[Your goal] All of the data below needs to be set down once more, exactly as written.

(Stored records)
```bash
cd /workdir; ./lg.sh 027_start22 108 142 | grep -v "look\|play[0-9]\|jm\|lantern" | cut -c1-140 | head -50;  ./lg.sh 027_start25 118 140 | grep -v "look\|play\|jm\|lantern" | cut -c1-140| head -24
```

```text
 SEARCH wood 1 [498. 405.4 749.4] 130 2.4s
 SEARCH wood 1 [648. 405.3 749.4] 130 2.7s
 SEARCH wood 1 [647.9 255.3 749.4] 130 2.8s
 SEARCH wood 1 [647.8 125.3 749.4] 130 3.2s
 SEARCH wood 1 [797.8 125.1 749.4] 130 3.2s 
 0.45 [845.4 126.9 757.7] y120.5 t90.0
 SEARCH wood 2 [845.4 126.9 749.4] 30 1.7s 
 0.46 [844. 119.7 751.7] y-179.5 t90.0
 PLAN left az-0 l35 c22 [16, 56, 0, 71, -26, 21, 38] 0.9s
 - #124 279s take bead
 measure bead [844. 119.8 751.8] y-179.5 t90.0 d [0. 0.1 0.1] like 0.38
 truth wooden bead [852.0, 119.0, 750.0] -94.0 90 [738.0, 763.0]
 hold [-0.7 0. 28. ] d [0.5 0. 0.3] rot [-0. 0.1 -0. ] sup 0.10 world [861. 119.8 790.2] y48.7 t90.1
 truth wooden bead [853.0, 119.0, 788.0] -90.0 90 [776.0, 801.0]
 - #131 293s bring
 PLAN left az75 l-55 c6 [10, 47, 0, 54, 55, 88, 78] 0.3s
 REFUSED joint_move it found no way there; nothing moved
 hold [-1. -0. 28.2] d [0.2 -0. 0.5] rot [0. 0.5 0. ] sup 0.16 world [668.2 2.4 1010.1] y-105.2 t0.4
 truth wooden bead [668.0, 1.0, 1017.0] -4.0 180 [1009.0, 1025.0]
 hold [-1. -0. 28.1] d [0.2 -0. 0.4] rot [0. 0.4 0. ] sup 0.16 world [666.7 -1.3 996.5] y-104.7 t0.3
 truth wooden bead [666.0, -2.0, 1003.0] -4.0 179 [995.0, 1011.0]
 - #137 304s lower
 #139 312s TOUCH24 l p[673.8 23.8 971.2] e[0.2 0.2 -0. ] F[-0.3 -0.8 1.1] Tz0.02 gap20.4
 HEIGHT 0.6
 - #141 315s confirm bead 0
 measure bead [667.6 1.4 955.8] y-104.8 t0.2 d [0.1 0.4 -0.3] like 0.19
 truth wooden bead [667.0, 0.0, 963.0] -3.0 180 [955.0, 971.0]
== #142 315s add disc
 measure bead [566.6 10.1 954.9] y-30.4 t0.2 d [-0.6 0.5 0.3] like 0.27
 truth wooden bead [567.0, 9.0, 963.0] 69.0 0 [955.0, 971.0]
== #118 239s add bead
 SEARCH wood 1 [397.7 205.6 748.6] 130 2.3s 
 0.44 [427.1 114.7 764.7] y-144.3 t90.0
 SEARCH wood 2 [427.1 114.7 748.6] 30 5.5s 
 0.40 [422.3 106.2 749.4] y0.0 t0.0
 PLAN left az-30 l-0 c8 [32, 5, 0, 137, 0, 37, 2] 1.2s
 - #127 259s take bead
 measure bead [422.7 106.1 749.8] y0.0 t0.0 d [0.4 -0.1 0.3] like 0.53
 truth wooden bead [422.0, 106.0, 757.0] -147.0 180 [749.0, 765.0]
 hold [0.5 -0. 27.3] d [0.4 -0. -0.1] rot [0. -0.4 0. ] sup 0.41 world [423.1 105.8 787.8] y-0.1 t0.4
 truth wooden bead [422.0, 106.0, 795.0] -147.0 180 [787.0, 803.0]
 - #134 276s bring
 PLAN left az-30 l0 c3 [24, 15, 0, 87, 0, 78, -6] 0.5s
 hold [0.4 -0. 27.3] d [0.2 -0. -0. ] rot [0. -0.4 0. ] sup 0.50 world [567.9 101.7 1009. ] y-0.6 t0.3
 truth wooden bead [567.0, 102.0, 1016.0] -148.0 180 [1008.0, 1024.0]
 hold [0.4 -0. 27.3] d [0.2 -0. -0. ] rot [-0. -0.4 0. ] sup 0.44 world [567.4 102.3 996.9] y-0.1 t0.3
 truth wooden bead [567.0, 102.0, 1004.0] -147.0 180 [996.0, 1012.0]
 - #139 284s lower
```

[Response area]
```bash
cd /workdir; ./lg.sh 027_start22 108 142 | grep -v "look\|play[0-9]\|jm\|lantern" | cut -c1-140 | head -50;  ./lg.sh 027_start25 118 140 | grep -v "look\|play\|jm\|lantern" | cut -c1-140| head -24
```

```text
 SEARCH wood 1 [498. 405.4 749.4] 130 2.4s
 SEARCH wood 1 [648. 405.3 749.4] 130 2.7s
 SEARCH wood 1 [647.9 255.3 749.4] 130 2.8s
 SEARCH wood 1 [647.8 125.3 749.4] 130 3.2s
 SEARCH wood 1 [797.8 125.1 749.4] 130 3.2s 
 0.45 [845.4 126.9 757.7] y120.5 t90.0
 SEARCH wood 2 [845.4 126.9 749.4] 30 1.7s 
 0.46 [844. 119.7 751.7] y-179.5 t90.0
 PLAN left az-0 l35 c22 [16, 56, 0, 71, -26, 21, 38] 0.9s
 - #124 279s take bead
 measure bead [844. 119.8 751.8] y-179.5 t90.0 d [0. 0.1 0.1] like 0.38
 truth wooden bead [852.0, 119.0, 750.0] -94.0 90 [738.0, 763.0]
 hold [-0.7 0. 28. ] d [0.5 0. 0.3] rot [-0. 0.1 -0. ] sup 0.10 world [861. 119.8 790.2] y48.7 t90.1
 truth wooden bead [853.0, 119.0, 788.0] -90.0 90 [776.0, 801.0]
 - #131 293s bring
 PLAN left az75 l-55 c6 [10, 47, 0, 54, 55, 88, 78] 0.3s
 REFUSED joint_move it found no way there; nothing moved
 hold [-1. -0. 28.2] d [0.2 -0. 0.5] rot [0. 0.5 0. ] sup 0.16 world [668.2 2.4 1010.1] y-105.2 t0.4
 truth wooden bead [668.0, 1.0, 1017.0] -4.0 180 [1009.0, 1025.0]
 hold [-1. -0. 28.1] d [0.2 -0. 0.4] rot [0. 0.4 0. ] sup 0.16 world [666.7 -1.3 996.5] y-104.7 t0.3
 truth wooden bead [666.0, -2.0, 1003.0] -4.0 179 [995.0, 1011.0]
 - #137 304s lower
 #139 312s TOUCH24 l p[673.8 23.8 971.2] e[0.2 0.2 -0. ] F[-0.3 -0.8 1.1] Tz0.02 gap20.4
 HEIGHT 0.6
 - #141 315s confirm bead 0
 measure bead [667.6 1.4 955.8] y-104.8 t0.2 d [0.1 0.4 -0.3] like 0.19
 truth wooden bead [667.0, 0.0, 963.0] -3.0 180 [955.0, 971.0]
== #142 315s add disc
 measure bead [566.6 10.1 954.9] y-30.4 t0.2 d [-0.6 0.5 0.3] like 0.27
 truth wooden bead [567.0, 9.0, 963.0] 69.0 0 [955.0, 971.0]
== #118 239s add bead
 SEARCH wood 1 [397.7 205.6 748.6] 130 2.3s 
 0.44 [427.1 114.7 764.7] y-144.3 t90.0
 SEARCH wood 2 [427.1 114.7 748.6] 30 5.5s 
 0.40 [422.3 106.2 749.4] y0.0 t0.0
 PLAN left az-30 l-0 c8 [32, 5, 0, 137, 0, 37, 2] 1.2s
 - #127 259s take bead
 measure bead [422.7 106.1 749.8] y0.0 t0.0 d [0.4 -0.1 0.3] like 0.53
 truth wooden bead [422.0, 106.0, 757.0] -147.0 180 [749.0, 765.0]
 hold [0.5 -0. 27.3] d [0.4 -0. -0.1] rot [0. -0.4 0. ] sup 0.41 world [423.1 105.8 787.8] y-0.1 t0.4
 truth wooden bead [422.0, 106.0, 795.0] -147.0 180 [787.0, 803.0]
 - #134 276s bring
 PLAN left az-30 l0 c3 [24, 15, 0, 87, 0, 78, -6] 0.5s
 hold [0.4 -0. 27.3] d [0.2 -0. -0. ] rot [0. -0.4 0. ] sup 0.50 world [567.9 101.7 1009. ] y-0.6 t0.3
 truth wooden bead [567.0, 102.0, 1016.0] -148.0 180 [1008.0, 1024.0]
 hold [0.4 -0. 27.3] d [0.2 -0. -0. ] rot [-0. -0.4 0. ] sup 0.44 world [567.4 102.3 996.9] y-0.1 t0.3
 truth wooden bead [567.0, 102.0, 1004.0] -147.0 180 [996.0, 1012.0]
 - #139 284s lower
```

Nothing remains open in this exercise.